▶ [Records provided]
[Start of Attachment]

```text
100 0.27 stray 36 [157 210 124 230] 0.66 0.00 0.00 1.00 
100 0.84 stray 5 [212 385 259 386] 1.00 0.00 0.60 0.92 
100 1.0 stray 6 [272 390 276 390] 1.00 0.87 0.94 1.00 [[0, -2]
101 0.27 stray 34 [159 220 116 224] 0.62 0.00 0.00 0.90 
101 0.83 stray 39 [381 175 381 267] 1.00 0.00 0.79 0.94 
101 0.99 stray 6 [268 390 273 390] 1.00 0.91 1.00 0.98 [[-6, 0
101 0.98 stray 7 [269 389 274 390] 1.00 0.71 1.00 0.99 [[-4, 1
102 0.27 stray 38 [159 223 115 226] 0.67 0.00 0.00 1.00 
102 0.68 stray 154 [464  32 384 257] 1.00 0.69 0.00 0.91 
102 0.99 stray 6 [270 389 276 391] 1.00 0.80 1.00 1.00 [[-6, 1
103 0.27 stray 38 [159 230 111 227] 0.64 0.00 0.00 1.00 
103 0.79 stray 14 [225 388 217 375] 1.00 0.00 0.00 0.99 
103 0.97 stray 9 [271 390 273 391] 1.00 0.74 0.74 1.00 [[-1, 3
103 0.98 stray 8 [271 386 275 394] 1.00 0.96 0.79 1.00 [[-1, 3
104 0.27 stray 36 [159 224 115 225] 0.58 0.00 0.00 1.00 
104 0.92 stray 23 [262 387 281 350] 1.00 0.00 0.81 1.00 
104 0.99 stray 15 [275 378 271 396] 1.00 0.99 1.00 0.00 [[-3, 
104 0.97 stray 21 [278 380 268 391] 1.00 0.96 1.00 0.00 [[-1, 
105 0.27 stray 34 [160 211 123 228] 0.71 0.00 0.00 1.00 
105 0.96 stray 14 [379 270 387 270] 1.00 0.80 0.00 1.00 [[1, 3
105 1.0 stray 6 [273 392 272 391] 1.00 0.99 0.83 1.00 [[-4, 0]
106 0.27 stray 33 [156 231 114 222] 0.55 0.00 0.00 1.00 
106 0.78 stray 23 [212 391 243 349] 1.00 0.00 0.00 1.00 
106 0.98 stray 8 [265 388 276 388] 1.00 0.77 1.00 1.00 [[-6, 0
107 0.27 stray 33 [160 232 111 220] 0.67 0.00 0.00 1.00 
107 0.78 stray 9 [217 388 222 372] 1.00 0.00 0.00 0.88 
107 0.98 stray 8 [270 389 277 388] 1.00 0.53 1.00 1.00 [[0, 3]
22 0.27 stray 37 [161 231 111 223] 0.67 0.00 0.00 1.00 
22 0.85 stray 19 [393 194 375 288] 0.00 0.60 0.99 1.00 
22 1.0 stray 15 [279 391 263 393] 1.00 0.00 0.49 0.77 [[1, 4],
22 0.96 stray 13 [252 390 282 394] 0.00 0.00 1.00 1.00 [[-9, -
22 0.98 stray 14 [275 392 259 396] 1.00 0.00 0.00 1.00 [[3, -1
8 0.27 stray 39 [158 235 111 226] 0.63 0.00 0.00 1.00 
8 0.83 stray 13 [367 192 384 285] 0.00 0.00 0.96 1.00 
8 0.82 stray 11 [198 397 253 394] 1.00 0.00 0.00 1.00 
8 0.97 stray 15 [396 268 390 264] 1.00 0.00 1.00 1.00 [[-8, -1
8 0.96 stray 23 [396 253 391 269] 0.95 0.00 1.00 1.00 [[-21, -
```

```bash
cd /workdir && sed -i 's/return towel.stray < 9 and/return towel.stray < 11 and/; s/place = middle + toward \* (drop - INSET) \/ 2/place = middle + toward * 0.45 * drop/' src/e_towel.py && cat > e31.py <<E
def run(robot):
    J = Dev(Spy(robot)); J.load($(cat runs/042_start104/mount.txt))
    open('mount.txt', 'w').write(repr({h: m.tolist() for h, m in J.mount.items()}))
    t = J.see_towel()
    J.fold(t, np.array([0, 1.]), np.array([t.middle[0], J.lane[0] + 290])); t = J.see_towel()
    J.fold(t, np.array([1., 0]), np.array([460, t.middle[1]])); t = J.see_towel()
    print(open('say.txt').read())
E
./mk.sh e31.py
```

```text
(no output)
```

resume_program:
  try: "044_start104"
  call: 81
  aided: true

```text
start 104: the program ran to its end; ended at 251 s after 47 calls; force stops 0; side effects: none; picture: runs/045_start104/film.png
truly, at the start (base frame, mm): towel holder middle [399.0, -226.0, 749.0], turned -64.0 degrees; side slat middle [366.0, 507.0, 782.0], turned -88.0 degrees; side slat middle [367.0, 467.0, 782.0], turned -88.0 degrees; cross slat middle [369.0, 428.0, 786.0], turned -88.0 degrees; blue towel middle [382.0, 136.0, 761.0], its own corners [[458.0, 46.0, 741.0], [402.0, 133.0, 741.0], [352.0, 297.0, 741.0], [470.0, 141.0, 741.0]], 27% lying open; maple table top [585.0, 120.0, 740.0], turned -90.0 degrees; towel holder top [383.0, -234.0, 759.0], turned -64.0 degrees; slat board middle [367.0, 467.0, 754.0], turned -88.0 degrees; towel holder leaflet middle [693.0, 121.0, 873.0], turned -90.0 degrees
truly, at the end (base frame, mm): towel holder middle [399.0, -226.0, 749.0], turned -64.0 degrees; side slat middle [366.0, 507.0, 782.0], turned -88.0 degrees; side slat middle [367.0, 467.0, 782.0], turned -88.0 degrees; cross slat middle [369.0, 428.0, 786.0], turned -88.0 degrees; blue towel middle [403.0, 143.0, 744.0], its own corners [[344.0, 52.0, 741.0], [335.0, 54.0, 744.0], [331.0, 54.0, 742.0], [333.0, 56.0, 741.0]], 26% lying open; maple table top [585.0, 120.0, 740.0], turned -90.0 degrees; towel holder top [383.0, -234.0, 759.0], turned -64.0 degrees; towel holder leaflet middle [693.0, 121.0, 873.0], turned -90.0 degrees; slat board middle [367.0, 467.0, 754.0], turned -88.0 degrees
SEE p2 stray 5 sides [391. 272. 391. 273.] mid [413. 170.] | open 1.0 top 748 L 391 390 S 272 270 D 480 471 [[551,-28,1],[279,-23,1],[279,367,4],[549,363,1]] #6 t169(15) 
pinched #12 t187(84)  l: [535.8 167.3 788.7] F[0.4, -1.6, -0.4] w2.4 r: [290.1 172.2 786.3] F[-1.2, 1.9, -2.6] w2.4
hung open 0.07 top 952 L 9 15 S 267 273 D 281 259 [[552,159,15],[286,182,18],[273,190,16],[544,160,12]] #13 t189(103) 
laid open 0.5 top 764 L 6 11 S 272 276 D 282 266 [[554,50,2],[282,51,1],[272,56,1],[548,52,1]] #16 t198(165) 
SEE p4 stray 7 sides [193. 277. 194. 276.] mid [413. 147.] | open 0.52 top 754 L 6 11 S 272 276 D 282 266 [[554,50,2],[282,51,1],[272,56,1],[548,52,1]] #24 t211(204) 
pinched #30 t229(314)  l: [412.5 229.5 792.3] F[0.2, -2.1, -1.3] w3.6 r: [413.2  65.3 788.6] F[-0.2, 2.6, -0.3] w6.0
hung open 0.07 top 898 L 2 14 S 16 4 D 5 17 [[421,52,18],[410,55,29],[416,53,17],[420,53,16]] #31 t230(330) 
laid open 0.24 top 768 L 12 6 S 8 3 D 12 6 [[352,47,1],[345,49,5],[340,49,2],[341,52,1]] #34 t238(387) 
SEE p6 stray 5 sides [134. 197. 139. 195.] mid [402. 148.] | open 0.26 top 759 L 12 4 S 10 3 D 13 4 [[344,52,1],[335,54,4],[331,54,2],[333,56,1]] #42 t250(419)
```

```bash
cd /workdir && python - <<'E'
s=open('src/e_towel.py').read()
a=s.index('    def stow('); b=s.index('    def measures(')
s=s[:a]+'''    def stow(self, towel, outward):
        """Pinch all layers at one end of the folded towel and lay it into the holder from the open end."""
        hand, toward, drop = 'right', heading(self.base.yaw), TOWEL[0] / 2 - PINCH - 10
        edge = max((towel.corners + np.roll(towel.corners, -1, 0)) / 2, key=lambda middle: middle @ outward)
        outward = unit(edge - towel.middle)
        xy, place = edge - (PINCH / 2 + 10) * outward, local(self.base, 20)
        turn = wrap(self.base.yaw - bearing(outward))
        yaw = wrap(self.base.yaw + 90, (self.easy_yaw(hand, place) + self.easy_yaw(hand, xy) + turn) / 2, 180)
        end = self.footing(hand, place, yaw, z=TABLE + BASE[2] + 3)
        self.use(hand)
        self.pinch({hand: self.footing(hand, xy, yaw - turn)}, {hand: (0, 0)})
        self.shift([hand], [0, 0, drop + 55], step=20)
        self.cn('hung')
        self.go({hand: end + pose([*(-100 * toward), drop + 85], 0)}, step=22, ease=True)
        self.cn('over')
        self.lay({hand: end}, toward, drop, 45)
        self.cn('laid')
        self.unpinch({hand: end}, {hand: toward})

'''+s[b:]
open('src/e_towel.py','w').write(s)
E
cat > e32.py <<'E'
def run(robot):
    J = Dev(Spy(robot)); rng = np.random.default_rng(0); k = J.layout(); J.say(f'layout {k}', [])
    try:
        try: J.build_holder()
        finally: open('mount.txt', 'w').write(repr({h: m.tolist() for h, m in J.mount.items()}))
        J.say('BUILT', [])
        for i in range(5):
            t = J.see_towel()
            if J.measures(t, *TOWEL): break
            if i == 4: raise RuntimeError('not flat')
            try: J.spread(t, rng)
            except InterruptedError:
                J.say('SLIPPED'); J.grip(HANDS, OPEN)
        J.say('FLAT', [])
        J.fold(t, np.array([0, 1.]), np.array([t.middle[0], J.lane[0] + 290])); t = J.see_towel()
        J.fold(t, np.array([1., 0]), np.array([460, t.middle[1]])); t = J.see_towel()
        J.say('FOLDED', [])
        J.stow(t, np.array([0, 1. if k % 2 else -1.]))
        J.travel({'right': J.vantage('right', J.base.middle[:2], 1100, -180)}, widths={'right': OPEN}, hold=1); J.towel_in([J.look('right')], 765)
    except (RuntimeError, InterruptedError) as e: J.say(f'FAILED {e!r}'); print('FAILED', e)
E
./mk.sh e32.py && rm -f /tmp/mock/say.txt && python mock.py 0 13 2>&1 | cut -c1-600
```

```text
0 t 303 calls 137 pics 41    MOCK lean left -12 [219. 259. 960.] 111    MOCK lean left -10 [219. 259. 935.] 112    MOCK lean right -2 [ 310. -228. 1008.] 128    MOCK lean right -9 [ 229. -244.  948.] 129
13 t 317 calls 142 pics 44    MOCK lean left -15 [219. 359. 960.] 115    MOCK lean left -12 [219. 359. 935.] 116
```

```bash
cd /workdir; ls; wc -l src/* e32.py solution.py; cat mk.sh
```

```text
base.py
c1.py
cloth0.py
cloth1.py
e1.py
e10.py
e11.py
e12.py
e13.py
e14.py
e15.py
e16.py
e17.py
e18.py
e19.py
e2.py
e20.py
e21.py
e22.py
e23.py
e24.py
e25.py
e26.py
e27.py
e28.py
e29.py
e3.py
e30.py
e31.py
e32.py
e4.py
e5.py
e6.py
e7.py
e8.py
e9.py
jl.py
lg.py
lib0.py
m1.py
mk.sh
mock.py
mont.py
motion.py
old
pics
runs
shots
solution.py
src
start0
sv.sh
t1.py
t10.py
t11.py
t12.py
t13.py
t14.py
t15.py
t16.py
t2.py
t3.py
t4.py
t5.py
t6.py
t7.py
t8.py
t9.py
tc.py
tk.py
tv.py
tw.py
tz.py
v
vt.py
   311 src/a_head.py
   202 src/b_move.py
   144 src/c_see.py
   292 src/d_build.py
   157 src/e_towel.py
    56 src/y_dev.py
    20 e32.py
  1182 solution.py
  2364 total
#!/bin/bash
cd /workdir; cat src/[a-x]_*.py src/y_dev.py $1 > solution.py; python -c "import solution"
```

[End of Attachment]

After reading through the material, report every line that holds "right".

        hand, toward, drop = 'right', heading(self.base.yaw), TOWEL[0] / 2 - PINCH - 10
        J.travel({'right': J.vantage('right', J.base.middle[:2], 1100, -180)}, widths={'right': OPEN}, hold=1); J.towel_in([J.look('right')], 765)
0 t 303 calls 137 pics 41    MOCK lean left -12 [219. 259. 960.] 111    MOCK lean left -10 [219. 259. 935.] 112    MOCK lean right -2 [ 310. -228. 1008.] 128    MOCK lean right -9 [ 229. -244.  948.] 129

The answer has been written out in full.